Mais le plus difficile, en réalité, ce sont les desserts. Pas parce que j'ai du mal à m'en priver, mais parce que les autres ont du mal à ce que je m'en prive. Je les comprends, en même temps, c'est toujours très vexant de se tuer à cuisiner un gâteau et de voir un des invités qui n'en prend pas. Surtout quand cet invité c'est moi, et que j'ai quand même une réputation à défendre; si même Bibil ne prend pas de gâteau, mais où va le monde? Au restaurant, certains deviennent presque agressifs quand je déclare ne pas vouloir voir la carte des desserts; à plusieurs occasions on m'a forcé la main, parce qu'allez ce n'était quand même pas tous les jours, faisant sous-entendre l'incident diplomatique en cas contraire. A des réceptions, on me les met sous le nez, parce que je dois quand même goûter ça, et que ça a quand même l'air bon non, attends Bibil depuis quand tu refuses des macarons? Et je ne vous dis pas le scandale quand il s'agit d'un gouter ou d'un gâteau d'anniversaire. C'est un peu comme lorsque, dans un groupe d'amis fumeurs, une personne décide d'arrêter. "Tu es sûr?" "Même pas une petite?" "Bon on va tous fumer dehors, tu viens?" Remplacez ça par "allez, un petit bout de gâteau pour me faire plaisir, je l'ai cuisiné parce que je savais que tu venais". Et la réalité? C'est qu'en fait je réalise que je peux me passer des desserts. C'est drôle à cuisiner, ça présente bien, ça passe bien en photo, c'est convivial, on est curieux de voir ce que ça goute. Mais la plupart du temps je trouve ça trop sucré ou trop lourd, et je le mange quand même parce que c'est là. 
Au final, ce régime me permet de voir ce qui ne va pas dans mon quotidien: trop de sucre, beaucoup trop de sucre. Depuis que j'en mange moins, ma peau est en meilleure santé, je suis moins fatiguée, moins stressée, je dors mieux. De façon générale, je me sens mieux. 
Et puis bon, faire régime c'est à la mode, me dit-on.
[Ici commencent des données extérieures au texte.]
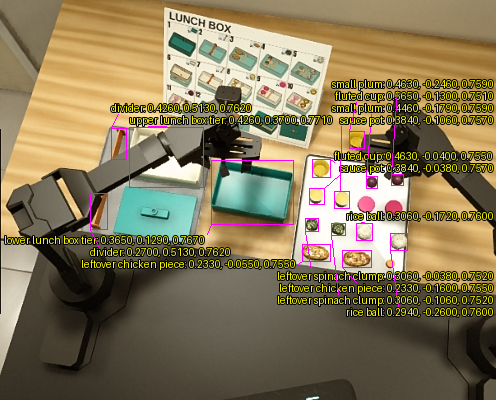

Surtout si on veut faire des livres.

5 comments:

Anonymous said...

Et l'avantage de se priver des tas de desserts nazes, c'est qu'on peut se permettre le moelleux au chocolat et au caramel beurre salé de chez Picard ne fois de temps en temps.

Anonymous said...

Super, je peux t'inviter et ne pas stresser pour trouver un dessert que je n'ai pas encore testé avec toi.

Line said...

j'avoue que je serai bien du genre à insister pour que tu prennes un dessert ^^ ... perso je préfèrerais ne plus boire d'alcool du tout et continuer à manger des desserts lol (et là on voit tout de suite que c'est une femme enceinte qui parle lol)

Maman said...

Si des personne insistent pour que tu fasses un écart au régime, c'est parce qu'elles ne veulent pas être les seules à le faire..
Mange avec tes parents, je fais rarement des desserts. il suffit de résister à la Pater Dominicus

soph M said...

Belle tentative de Mamil pour essayer de garder son poussin au nid!